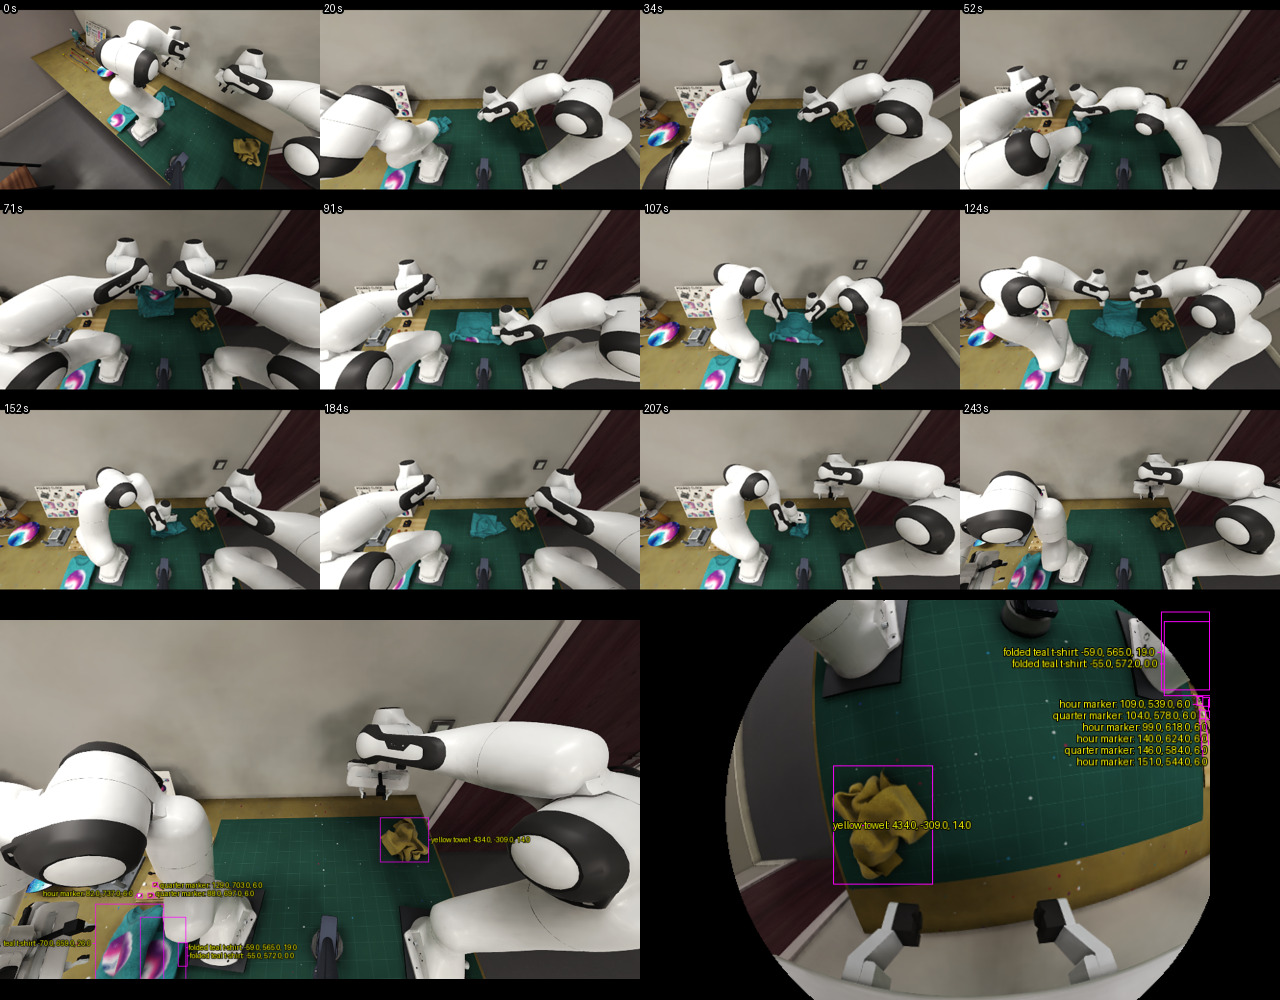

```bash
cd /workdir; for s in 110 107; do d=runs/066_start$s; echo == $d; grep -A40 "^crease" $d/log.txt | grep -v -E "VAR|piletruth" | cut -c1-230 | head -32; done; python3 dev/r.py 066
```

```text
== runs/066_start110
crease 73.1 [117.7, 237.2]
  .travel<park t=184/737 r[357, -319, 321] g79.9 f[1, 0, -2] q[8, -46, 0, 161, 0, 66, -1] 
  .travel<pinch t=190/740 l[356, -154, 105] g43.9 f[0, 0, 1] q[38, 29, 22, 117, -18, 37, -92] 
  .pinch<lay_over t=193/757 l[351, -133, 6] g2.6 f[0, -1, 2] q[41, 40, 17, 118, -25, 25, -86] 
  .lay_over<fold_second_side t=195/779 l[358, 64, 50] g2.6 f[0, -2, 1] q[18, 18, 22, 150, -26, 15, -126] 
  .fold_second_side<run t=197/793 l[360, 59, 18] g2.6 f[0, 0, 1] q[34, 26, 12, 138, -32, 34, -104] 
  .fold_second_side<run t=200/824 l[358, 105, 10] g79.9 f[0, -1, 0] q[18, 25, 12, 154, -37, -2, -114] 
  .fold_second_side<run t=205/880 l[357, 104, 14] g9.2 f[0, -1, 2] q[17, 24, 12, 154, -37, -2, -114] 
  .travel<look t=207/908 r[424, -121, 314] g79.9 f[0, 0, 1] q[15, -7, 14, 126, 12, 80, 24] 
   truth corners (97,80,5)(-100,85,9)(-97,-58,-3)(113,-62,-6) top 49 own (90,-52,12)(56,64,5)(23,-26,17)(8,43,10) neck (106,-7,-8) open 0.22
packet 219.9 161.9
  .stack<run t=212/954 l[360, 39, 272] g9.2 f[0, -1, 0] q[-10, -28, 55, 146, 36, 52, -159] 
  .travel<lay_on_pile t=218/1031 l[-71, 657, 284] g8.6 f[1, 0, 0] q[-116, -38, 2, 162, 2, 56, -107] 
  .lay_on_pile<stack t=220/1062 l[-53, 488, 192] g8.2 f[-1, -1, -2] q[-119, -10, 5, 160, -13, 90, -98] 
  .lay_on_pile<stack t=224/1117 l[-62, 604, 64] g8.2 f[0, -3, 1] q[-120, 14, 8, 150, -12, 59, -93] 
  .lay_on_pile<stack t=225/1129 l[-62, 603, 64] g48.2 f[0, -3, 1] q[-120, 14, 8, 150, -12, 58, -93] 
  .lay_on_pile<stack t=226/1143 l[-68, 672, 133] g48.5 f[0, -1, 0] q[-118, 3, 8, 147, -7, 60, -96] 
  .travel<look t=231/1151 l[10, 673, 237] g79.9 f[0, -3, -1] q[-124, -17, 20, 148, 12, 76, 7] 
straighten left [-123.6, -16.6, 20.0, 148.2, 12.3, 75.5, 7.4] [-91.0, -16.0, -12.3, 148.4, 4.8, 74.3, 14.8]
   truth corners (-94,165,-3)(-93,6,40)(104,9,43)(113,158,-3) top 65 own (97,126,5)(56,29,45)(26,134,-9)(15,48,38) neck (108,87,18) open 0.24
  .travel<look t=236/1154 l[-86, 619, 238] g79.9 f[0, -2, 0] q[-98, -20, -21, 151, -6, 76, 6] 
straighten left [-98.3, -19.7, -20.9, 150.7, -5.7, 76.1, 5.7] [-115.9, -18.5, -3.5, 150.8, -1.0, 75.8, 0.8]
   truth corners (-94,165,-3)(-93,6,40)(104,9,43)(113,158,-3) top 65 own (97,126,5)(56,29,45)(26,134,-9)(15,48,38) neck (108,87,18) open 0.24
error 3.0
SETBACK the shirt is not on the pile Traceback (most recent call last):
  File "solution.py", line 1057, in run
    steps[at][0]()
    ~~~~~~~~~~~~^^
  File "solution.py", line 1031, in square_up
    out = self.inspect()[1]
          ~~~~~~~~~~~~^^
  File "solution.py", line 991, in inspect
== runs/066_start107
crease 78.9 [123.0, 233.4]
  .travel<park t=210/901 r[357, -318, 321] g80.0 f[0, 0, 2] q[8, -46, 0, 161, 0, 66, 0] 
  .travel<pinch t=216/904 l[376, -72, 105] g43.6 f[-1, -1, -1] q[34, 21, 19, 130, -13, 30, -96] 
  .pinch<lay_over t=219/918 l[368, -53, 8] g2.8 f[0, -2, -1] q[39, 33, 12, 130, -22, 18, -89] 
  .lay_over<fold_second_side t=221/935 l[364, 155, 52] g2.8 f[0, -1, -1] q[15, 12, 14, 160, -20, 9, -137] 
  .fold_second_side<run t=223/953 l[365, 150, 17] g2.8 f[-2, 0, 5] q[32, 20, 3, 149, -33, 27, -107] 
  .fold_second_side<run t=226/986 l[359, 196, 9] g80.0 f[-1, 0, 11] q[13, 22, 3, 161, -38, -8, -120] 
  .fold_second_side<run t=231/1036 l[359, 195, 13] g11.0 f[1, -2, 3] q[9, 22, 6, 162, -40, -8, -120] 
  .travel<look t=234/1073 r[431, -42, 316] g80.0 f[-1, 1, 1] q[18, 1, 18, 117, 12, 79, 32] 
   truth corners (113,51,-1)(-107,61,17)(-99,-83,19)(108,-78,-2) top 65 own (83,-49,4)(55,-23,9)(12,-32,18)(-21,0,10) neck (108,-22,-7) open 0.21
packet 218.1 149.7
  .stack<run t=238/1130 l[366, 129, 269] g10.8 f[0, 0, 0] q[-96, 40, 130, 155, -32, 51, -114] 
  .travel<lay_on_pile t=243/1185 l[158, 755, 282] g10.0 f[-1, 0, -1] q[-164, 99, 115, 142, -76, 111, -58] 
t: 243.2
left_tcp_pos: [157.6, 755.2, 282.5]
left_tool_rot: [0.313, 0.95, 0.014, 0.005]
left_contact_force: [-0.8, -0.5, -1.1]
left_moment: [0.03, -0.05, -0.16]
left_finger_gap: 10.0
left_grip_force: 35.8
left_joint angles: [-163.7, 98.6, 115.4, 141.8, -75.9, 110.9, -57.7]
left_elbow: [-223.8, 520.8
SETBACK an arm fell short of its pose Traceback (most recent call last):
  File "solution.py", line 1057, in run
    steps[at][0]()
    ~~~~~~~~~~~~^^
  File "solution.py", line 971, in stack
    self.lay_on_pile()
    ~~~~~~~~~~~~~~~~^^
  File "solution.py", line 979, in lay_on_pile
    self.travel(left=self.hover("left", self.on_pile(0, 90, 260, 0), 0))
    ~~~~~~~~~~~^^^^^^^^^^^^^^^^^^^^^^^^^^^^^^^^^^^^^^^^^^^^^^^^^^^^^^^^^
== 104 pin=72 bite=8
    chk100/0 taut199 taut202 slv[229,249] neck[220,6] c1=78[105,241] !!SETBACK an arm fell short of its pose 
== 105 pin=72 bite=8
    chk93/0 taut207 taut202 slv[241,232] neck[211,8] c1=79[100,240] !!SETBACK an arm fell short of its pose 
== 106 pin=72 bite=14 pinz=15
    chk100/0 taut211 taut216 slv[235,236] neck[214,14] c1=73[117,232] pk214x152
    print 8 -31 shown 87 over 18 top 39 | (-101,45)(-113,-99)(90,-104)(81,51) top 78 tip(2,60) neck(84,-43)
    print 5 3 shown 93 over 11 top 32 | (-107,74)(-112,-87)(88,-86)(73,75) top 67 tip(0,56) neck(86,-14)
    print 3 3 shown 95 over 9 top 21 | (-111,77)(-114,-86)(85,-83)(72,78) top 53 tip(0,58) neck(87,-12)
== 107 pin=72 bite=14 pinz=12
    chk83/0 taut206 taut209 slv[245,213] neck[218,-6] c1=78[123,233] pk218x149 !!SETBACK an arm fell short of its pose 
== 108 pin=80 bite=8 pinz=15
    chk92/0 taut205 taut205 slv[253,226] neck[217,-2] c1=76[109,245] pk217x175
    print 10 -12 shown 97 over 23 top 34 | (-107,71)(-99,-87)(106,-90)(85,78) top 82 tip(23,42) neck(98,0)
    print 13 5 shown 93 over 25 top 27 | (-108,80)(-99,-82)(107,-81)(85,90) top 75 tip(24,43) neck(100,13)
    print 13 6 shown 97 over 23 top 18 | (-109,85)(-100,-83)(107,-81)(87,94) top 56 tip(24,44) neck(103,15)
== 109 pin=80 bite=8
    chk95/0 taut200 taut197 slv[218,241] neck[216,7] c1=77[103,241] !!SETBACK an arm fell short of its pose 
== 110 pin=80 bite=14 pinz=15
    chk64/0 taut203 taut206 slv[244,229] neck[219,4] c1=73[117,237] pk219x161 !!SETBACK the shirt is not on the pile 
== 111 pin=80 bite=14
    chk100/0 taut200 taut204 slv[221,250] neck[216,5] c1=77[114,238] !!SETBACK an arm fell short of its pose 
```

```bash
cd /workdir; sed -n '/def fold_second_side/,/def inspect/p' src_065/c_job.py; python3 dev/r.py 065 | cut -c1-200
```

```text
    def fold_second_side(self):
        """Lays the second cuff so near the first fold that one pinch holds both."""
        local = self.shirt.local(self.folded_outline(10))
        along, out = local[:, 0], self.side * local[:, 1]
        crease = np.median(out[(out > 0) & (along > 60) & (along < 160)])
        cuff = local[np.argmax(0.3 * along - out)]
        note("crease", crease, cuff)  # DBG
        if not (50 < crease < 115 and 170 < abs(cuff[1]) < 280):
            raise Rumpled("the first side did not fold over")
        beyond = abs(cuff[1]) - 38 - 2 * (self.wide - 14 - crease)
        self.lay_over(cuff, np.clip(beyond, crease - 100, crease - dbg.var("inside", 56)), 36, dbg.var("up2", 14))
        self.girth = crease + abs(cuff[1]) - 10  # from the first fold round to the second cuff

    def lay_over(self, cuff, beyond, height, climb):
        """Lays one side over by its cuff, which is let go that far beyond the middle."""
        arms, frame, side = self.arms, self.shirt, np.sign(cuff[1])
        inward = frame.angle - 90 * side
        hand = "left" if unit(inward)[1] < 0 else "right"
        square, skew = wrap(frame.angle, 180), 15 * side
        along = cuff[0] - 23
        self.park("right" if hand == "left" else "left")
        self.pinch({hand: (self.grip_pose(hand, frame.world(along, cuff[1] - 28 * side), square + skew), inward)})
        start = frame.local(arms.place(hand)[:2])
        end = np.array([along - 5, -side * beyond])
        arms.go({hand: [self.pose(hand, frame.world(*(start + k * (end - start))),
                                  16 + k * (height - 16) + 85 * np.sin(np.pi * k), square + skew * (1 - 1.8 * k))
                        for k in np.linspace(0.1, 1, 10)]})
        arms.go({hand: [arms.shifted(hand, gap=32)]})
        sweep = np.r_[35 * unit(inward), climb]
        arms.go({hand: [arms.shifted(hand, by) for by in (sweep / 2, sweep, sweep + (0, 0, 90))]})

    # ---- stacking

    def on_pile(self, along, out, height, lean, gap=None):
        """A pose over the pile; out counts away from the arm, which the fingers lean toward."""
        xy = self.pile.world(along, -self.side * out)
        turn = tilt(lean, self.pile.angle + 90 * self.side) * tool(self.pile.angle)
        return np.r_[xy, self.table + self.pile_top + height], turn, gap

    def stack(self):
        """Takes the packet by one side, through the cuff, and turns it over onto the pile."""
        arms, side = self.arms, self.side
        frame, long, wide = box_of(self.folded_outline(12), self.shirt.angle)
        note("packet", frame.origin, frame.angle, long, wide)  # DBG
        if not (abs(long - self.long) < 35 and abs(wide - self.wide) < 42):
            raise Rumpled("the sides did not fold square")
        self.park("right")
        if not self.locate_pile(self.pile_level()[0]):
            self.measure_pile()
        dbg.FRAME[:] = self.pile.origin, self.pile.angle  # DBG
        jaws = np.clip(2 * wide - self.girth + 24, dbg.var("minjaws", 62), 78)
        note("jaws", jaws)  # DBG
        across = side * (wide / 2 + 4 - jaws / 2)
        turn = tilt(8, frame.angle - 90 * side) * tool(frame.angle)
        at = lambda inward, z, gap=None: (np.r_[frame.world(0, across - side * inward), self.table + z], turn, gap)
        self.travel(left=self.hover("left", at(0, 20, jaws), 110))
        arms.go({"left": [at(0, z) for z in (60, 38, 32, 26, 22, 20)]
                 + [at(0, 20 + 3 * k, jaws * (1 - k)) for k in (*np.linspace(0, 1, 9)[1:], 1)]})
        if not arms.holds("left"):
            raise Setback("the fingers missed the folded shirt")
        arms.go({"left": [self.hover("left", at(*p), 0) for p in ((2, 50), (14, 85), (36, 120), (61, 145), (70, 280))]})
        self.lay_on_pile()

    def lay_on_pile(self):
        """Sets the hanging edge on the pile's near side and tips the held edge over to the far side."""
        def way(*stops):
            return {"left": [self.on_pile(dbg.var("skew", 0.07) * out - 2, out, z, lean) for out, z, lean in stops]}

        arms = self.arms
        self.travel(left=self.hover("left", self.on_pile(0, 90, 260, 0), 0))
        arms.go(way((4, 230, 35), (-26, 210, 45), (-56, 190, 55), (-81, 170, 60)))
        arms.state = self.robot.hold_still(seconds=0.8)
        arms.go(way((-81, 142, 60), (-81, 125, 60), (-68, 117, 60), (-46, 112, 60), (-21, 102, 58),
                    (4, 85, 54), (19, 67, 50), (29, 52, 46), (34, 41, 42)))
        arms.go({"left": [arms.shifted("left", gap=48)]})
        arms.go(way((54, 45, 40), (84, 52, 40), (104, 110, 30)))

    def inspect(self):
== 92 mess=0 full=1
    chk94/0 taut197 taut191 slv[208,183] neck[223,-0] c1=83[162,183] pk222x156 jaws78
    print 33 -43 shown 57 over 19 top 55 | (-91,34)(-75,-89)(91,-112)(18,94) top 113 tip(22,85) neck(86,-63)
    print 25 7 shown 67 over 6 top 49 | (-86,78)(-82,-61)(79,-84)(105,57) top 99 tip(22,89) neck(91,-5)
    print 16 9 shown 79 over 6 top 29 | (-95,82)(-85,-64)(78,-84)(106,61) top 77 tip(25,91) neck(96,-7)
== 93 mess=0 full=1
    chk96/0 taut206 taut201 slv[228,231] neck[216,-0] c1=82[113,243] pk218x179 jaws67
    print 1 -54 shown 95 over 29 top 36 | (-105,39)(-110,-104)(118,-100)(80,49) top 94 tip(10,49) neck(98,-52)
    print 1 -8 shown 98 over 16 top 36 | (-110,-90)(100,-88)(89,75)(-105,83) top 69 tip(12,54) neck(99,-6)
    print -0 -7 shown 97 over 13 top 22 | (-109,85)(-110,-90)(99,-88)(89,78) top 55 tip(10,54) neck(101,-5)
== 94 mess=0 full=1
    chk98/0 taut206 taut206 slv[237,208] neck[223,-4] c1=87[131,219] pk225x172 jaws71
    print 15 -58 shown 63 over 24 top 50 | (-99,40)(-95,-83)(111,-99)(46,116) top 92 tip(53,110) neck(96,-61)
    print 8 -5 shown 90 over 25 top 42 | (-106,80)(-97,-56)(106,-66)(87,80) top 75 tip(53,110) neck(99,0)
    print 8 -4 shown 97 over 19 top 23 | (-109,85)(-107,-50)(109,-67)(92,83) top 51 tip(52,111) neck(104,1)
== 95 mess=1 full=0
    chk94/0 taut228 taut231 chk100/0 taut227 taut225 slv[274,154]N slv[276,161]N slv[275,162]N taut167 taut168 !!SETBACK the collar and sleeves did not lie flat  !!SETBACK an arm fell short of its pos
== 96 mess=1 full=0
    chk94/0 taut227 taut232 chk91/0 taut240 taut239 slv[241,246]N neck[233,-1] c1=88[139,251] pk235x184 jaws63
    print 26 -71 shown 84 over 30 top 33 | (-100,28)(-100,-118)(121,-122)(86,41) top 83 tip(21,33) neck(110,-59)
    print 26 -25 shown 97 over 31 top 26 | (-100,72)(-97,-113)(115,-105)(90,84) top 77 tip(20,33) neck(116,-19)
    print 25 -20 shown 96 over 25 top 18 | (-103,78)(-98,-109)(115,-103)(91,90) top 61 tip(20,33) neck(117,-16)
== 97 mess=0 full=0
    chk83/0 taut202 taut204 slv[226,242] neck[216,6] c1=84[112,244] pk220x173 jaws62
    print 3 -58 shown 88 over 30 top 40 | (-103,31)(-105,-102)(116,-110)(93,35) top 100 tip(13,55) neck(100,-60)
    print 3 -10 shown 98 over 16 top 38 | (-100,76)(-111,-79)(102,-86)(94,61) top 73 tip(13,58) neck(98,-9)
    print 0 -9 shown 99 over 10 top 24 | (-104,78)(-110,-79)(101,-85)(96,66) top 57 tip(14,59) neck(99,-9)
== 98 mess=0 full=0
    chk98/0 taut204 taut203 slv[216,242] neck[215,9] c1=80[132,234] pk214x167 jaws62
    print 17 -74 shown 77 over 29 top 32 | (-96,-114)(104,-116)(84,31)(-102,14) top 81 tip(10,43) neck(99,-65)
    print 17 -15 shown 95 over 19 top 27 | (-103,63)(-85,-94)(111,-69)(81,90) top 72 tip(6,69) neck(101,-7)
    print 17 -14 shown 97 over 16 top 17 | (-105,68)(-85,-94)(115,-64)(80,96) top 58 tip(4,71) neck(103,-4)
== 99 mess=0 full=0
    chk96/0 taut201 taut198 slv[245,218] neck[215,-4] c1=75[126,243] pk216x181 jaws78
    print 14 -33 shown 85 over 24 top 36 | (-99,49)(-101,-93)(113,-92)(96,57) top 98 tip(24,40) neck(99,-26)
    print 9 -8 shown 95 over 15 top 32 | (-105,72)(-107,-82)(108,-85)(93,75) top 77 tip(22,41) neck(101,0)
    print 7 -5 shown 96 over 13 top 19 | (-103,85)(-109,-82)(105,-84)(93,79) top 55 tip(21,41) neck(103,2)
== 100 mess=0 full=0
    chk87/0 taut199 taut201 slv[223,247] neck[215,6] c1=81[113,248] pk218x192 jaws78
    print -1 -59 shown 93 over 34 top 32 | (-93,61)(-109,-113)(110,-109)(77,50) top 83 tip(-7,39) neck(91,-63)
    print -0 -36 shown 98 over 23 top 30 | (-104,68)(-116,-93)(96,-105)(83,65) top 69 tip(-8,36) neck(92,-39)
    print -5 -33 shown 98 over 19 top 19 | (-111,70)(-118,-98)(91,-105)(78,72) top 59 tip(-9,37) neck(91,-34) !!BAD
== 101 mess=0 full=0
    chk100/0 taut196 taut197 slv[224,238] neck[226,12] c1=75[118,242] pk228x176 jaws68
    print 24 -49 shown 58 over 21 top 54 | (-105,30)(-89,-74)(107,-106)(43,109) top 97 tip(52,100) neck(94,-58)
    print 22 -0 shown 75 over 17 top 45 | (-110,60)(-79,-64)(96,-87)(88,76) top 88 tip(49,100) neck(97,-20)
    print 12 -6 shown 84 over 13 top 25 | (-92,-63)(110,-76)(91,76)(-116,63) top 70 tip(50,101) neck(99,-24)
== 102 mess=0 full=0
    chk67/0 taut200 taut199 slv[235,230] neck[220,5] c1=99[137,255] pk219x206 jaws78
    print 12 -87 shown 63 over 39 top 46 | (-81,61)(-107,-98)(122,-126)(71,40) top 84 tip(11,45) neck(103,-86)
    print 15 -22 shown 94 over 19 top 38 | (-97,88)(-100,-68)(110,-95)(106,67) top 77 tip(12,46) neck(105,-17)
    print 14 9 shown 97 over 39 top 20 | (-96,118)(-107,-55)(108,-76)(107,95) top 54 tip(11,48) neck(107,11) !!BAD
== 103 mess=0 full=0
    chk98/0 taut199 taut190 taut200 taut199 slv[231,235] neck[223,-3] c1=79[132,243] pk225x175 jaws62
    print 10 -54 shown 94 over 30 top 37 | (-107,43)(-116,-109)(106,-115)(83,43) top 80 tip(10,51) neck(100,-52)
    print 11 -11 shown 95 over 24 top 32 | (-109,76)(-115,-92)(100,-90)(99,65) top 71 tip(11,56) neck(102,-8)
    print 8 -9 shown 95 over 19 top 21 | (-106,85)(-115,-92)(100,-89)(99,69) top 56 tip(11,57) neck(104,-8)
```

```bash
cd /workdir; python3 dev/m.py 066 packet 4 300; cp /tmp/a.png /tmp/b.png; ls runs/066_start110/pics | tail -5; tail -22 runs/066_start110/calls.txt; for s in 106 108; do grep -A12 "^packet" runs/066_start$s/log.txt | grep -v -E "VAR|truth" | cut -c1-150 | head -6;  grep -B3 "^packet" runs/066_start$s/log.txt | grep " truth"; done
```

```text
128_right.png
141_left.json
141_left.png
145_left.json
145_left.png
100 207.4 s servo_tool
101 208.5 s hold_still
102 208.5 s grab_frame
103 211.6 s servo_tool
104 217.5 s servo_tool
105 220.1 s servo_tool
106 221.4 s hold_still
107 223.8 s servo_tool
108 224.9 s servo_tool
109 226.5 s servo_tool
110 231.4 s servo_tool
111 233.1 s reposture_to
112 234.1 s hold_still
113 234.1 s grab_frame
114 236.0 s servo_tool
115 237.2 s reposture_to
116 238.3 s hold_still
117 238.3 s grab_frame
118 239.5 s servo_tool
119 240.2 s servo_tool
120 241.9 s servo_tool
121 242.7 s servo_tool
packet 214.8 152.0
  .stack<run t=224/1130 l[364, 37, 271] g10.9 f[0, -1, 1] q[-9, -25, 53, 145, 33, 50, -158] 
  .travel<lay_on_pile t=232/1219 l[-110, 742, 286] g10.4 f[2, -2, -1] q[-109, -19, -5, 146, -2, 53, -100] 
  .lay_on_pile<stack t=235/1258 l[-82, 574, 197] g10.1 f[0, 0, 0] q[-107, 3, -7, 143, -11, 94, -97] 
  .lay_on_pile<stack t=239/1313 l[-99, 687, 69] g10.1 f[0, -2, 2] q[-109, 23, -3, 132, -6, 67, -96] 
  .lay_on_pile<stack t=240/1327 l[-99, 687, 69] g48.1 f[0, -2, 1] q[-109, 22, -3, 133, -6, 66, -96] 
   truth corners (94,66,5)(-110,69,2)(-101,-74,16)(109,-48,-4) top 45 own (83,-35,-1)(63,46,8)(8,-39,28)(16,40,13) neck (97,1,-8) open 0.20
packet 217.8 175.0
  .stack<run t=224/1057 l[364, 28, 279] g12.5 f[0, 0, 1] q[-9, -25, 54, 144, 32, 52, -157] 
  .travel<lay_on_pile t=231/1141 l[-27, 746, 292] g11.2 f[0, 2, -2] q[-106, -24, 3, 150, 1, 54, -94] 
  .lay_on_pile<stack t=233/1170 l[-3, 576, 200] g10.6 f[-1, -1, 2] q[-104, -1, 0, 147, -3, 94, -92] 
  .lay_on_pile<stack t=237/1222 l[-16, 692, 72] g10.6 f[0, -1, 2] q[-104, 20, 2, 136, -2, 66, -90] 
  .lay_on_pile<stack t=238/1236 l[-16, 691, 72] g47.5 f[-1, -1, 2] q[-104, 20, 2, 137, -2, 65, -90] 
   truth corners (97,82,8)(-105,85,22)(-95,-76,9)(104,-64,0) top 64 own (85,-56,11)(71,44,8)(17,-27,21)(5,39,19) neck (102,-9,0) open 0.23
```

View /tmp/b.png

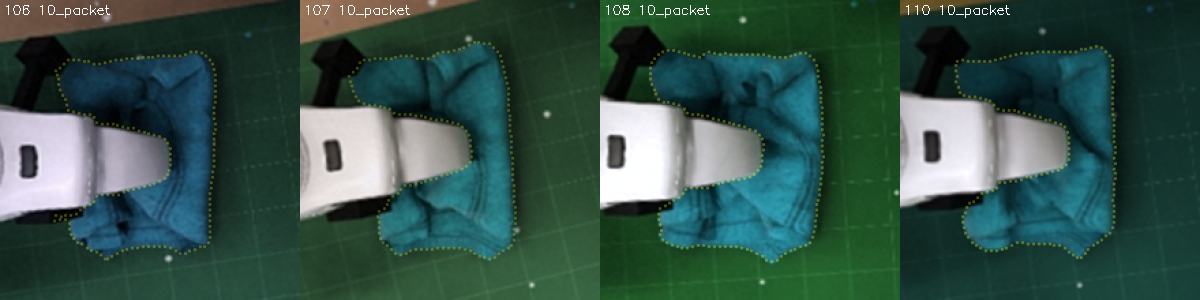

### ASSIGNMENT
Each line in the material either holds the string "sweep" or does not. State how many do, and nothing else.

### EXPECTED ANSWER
2